Analisi delle differenze tra gestione attiva e passiva, confronto delle performance storiche, settori dove la gestione attiva eccelle, valutazione dei costi, criteri di scelta dei fondi e prospettive per il 2025 secondo gli esperti.
Nel panorama degli investimenti, la questione se valga la pena continuare a sostenere i costi della gestione attiva nei fondi rimane centrale per numerosi risparmiatori. L'esplosione della popolarità degli ETF e la crescente attenzione ai costi ha posto sotto la lente l'efficacia dei fondi gestiti attivamente, soprattutto quando l'obiettivo è massimizzare i rendimenti al netto delle spese.
Comprendere dove – e soprattutto quando – la selezione attiva può aggiungere valore è di particolare interesse in un contesto di mercati sempre più competitivi e trasparenti, in cui ogni punto percentuale di extra profitto può fare la differenza nel lungo periodo. L'analisi delle caratteristiche dei prodotti e delle condizioni di mercato permette di affinare l'approccio nella valutazione della convenienza della gestione attiva.
I fondi a gestione attiva si distinguono per la presenza di gestori che prendono decisioni discrezionali su quali titoli includere e con che peso. L'obiettivo di questi fondi è sovraperformare un parametro di riferimento (benchmark), attraverso strategie di selezione di titoli (stock picking) o settori.

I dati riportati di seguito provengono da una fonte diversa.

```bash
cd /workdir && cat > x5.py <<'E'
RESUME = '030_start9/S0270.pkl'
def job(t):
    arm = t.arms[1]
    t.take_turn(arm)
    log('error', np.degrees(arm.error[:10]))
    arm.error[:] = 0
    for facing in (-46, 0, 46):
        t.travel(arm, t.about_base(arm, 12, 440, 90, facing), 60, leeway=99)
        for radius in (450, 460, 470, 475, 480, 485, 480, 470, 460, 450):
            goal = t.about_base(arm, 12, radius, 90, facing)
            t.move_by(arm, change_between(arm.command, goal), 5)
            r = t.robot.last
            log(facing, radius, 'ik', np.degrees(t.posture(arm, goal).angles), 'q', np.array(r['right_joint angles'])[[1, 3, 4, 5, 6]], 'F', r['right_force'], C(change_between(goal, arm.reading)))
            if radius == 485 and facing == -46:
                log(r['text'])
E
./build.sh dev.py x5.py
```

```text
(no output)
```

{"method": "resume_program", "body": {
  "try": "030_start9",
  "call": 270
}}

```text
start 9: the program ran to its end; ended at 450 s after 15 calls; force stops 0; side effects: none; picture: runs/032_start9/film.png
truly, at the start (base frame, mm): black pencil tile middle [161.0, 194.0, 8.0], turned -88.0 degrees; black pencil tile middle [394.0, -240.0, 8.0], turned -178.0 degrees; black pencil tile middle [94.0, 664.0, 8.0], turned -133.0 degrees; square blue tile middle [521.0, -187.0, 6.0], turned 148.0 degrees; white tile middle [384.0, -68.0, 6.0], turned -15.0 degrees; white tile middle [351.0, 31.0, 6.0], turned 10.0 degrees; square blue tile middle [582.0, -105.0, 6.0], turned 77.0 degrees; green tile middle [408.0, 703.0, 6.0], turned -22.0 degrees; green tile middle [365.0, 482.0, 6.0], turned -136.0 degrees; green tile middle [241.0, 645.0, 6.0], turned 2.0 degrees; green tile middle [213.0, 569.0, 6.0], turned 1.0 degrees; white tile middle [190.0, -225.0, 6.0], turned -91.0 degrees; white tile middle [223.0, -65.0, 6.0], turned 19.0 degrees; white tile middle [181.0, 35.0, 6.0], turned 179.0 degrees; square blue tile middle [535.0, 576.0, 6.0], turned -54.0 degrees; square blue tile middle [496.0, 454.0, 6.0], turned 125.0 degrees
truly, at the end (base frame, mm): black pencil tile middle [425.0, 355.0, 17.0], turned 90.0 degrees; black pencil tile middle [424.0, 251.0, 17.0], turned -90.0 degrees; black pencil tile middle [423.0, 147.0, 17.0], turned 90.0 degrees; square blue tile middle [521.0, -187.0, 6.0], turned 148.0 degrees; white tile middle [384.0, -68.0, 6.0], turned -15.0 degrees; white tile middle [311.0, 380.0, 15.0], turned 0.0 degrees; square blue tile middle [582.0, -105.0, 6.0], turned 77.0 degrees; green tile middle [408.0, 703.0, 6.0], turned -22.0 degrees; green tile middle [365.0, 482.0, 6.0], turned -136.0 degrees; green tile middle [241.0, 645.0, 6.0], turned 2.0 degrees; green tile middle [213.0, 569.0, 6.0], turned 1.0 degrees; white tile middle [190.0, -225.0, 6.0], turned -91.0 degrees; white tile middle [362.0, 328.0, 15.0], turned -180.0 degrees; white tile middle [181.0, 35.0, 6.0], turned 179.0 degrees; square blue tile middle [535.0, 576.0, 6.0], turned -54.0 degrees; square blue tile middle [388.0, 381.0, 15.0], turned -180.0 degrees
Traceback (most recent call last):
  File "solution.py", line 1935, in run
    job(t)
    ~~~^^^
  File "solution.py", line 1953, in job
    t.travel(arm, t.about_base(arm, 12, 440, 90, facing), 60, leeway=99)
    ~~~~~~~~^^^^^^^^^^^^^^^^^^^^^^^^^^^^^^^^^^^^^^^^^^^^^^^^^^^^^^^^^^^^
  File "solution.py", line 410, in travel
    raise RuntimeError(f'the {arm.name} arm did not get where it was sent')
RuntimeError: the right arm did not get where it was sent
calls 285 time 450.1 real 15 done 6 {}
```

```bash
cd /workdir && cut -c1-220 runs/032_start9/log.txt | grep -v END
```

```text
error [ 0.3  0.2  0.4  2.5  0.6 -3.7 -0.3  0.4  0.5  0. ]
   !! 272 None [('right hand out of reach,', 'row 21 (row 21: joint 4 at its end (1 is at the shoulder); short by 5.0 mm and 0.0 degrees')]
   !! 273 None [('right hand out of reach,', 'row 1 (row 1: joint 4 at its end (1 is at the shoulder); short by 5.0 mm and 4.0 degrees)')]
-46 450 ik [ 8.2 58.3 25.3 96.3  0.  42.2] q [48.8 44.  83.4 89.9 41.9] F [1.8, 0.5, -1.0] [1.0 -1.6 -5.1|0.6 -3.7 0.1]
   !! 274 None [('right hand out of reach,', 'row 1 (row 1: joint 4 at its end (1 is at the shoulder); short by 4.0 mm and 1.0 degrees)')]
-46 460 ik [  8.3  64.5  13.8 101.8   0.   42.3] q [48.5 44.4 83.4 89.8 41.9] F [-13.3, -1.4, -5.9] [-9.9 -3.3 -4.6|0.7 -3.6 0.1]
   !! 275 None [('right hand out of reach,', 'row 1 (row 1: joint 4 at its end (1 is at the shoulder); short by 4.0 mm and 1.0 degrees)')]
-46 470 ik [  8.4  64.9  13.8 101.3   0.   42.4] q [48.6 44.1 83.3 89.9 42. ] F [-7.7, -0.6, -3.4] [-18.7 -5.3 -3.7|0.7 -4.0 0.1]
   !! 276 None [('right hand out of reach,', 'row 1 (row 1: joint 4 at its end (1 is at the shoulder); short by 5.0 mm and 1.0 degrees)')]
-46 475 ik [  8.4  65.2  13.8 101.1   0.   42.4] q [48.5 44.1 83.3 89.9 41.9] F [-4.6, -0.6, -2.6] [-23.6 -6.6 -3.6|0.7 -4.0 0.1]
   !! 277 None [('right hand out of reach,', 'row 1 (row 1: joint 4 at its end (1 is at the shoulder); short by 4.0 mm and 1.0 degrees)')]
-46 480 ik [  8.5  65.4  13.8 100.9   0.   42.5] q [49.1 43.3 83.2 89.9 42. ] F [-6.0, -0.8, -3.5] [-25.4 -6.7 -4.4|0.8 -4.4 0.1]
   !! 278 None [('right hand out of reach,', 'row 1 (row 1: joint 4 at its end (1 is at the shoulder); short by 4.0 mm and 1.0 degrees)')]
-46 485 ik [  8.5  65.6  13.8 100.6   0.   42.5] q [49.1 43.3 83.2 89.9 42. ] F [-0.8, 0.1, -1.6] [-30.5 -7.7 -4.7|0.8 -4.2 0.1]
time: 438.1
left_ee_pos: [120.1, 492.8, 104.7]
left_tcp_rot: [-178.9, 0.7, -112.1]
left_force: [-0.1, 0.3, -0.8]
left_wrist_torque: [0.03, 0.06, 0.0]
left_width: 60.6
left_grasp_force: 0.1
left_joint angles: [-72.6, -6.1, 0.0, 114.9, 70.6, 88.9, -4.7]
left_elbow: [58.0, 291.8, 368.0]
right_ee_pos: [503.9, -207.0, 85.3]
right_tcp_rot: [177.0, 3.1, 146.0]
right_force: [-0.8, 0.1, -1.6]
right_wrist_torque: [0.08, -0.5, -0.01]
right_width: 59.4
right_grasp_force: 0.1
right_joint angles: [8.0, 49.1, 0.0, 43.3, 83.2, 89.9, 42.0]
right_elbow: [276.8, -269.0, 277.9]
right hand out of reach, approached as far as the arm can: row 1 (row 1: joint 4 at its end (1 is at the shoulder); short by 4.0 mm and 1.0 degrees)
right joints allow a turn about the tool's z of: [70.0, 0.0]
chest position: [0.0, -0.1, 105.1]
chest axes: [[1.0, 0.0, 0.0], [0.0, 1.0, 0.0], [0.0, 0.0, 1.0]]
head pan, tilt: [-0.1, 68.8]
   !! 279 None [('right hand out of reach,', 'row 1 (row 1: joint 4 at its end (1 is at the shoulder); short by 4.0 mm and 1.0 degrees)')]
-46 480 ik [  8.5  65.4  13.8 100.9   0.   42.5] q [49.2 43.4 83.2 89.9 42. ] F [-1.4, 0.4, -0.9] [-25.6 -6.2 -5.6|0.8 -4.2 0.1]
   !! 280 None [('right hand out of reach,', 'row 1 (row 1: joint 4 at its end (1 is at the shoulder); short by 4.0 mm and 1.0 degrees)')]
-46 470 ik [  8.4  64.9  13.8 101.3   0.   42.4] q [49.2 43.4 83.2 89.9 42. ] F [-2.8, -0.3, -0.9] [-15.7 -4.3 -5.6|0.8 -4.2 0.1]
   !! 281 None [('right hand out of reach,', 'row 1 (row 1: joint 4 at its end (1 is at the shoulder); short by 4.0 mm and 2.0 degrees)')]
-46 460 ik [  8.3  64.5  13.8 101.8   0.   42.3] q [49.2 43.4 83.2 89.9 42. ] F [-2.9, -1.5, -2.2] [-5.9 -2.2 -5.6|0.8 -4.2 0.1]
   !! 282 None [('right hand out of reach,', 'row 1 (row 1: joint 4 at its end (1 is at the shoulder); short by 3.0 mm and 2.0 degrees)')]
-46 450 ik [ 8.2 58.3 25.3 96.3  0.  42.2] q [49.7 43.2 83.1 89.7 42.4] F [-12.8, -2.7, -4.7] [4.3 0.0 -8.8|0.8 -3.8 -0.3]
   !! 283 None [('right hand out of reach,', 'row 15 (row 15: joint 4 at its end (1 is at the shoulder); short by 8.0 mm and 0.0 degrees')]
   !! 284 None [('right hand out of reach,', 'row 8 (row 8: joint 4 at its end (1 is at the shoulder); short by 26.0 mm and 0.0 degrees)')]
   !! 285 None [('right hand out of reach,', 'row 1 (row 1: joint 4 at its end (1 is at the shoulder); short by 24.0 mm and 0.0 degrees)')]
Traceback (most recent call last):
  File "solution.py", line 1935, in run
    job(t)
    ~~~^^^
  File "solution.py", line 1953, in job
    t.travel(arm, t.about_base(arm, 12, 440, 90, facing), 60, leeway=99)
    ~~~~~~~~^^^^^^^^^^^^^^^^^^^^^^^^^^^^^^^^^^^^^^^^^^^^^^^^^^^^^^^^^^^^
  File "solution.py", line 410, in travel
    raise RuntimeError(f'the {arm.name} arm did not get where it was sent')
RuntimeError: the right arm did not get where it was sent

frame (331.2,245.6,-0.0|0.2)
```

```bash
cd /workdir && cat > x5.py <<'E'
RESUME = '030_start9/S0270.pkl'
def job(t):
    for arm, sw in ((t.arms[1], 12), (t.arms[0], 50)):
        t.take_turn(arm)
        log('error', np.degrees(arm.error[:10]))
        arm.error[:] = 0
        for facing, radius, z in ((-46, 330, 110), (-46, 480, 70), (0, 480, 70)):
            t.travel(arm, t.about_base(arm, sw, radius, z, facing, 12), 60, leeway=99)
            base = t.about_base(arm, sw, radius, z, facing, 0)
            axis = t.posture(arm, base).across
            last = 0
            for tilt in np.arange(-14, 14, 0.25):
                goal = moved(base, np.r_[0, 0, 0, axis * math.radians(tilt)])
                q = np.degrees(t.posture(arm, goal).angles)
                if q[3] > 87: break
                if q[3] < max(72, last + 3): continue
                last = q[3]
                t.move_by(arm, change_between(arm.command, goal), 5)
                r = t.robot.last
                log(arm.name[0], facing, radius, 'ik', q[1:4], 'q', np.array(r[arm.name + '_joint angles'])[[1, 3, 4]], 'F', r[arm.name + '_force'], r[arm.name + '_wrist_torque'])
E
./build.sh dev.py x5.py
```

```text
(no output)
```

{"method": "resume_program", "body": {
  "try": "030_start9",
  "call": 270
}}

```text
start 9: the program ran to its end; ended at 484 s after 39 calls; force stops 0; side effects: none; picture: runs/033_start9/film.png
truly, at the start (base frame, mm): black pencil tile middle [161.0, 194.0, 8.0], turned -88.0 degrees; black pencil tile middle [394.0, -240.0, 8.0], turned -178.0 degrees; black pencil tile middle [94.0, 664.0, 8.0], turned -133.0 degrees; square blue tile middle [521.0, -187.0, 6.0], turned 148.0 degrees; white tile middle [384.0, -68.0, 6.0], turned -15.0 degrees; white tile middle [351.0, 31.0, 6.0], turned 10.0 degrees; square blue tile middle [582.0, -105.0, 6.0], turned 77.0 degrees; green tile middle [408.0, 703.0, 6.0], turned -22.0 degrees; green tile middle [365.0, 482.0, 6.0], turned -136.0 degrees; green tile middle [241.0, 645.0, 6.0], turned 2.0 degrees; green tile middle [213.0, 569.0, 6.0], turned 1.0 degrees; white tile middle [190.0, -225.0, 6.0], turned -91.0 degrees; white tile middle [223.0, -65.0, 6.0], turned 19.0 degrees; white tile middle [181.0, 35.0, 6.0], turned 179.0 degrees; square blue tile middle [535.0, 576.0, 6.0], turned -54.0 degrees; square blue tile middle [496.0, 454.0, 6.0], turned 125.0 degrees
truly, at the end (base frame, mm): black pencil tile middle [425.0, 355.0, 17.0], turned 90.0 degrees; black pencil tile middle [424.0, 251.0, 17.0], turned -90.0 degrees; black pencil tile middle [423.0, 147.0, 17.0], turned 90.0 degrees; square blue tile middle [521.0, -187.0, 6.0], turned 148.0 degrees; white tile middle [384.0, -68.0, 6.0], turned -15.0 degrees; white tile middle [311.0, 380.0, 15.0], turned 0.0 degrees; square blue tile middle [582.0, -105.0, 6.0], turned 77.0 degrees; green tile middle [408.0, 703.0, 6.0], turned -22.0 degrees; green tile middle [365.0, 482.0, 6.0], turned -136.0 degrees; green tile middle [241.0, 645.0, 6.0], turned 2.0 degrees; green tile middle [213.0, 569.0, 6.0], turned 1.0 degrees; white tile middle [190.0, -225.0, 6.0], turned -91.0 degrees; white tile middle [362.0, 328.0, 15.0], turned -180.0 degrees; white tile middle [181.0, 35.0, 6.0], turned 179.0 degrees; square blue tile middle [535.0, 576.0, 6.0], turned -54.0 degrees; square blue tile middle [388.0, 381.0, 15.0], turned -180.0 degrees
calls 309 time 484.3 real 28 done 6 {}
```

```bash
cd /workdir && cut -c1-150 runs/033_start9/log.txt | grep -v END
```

Contrapposti a questi strumenti sono i fondi a gestione passiva, prevalentemente ETF, che replicano fedelmente un indice di mercato. La gestione passiva si basa sull'efficienza dei mercati finanziari, secondo cui è difficile generare sistematicamente rendimenti superiori al benchmark dopo i costi. Il differenziale principale tra i due approcci risiede sia nel meccanismo decisionale sia nell'impatto che hanno i costi di gestione sui rendimenti finali.
La gestione attiva comporta commissioni più elevate (in media tra 1% e 2,5% annuo) e un turnover maggiore del portafoglio. I fondi passivi, invece, applicano costi notevolmente inferiori (TER spesso sotto lo 0,3%), grazie alla semplicità della replica dell'indice. In pratica:
Fondi attivi |
Strategia discrezionale, obiettivo: battere il mercato, costi più elevati |
Fondi passivi (ETF) |
Replica un benchmark predefinito, costi bassi, rendimenti allineati al mercato |
Il fattore costo pesa sensibilmente sull'accumulazione di rendimento nel tempo: piccoli differenziali di spesa annuale possono tradursi in differenze significative di patrimonio dopo 10 o 20 anni. L'evidenza storica mostra che, a parità di categoria, la maggior parte dei gestori attivi non riesce a battere sistematicamente i fondi passivi sul lungo termine, proprio a causa dell'erosione delle commissioni e della difficoltà di prevedere l'andamento dei mercati.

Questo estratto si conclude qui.